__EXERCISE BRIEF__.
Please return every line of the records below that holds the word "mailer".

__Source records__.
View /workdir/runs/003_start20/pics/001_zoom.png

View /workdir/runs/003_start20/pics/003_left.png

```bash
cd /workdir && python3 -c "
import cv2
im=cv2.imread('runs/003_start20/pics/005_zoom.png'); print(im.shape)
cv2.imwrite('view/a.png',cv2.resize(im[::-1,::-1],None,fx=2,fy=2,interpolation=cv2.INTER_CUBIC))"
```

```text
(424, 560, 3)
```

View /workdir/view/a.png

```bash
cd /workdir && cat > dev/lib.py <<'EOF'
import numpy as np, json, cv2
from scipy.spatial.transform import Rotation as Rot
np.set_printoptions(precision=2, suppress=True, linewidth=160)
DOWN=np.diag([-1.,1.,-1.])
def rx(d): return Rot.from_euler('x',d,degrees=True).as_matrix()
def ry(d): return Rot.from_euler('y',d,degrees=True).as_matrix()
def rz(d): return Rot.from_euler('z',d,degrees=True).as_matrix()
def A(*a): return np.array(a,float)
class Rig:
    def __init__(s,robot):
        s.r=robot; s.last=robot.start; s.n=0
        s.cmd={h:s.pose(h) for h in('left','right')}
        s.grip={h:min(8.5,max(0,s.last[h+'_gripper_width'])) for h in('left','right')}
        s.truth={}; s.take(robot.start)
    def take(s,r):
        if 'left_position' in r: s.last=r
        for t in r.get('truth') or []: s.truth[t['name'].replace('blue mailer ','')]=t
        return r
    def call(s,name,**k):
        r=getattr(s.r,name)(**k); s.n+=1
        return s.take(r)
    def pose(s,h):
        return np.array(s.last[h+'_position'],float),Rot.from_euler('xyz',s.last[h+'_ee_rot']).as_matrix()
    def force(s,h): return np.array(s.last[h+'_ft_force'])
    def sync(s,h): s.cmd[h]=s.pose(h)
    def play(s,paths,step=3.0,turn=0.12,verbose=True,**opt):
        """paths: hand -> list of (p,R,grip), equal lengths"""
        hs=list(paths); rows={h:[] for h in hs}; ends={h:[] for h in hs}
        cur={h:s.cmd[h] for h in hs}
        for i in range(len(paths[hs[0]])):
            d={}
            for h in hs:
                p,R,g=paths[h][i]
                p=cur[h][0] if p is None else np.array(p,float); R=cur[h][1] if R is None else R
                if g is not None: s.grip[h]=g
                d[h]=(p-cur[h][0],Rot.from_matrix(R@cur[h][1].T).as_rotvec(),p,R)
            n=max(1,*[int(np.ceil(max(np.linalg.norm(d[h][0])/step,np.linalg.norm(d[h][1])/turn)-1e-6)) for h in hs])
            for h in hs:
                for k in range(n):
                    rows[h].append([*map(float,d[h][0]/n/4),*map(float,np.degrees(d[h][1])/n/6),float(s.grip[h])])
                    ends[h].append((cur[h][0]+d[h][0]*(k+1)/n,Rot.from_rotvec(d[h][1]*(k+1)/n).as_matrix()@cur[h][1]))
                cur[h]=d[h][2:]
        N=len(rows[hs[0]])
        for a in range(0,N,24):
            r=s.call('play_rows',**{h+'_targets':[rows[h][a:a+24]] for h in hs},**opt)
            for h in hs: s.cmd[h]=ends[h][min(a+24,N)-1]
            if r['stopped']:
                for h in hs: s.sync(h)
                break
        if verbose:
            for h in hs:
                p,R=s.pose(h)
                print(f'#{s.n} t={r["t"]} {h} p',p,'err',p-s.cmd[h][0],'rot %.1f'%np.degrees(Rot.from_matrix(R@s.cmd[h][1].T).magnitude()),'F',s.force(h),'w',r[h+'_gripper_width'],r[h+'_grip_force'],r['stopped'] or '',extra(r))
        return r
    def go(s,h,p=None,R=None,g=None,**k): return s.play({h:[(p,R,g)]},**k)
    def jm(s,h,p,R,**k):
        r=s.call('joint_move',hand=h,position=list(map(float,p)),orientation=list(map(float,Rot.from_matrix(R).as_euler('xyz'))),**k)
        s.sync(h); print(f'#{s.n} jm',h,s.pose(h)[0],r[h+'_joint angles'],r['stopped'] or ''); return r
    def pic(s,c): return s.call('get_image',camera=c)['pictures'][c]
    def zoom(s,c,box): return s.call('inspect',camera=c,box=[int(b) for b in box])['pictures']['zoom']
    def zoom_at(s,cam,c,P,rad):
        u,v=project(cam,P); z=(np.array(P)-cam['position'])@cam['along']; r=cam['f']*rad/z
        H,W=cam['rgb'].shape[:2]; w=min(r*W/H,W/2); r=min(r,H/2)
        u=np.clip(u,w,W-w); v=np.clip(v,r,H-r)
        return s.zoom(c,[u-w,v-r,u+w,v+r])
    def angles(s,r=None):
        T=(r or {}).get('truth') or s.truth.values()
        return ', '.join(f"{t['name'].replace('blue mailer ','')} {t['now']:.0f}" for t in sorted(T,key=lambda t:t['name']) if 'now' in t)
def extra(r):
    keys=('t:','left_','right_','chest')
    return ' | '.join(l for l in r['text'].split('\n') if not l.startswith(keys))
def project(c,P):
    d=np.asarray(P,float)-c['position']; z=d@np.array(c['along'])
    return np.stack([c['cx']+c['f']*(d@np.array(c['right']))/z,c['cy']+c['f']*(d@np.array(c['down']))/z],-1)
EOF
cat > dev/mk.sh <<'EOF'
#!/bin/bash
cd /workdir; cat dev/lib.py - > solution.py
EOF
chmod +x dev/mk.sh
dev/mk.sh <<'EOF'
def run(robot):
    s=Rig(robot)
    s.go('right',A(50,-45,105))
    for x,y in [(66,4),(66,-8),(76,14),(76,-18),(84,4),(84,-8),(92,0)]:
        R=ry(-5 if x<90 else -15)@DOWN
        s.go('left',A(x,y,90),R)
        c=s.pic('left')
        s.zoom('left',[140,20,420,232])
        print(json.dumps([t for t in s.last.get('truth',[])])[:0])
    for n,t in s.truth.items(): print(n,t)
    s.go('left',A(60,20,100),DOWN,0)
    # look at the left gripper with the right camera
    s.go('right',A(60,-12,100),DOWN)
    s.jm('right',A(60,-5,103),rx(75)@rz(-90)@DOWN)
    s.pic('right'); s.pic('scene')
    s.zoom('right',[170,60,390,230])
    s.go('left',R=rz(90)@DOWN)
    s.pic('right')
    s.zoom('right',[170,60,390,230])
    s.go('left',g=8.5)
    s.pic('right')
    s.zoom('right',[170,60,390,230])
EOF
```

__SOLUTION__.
        for t in r.get('truth') or []: s.truth[t['name'].replace('blue mailer ','')]=t
        return ', '.join(f"{t['name'].replace('blue mailer ','')} {t['now']:.0f}" for t in sorted(T,key=lambda t:t['name']) if 'now' in t)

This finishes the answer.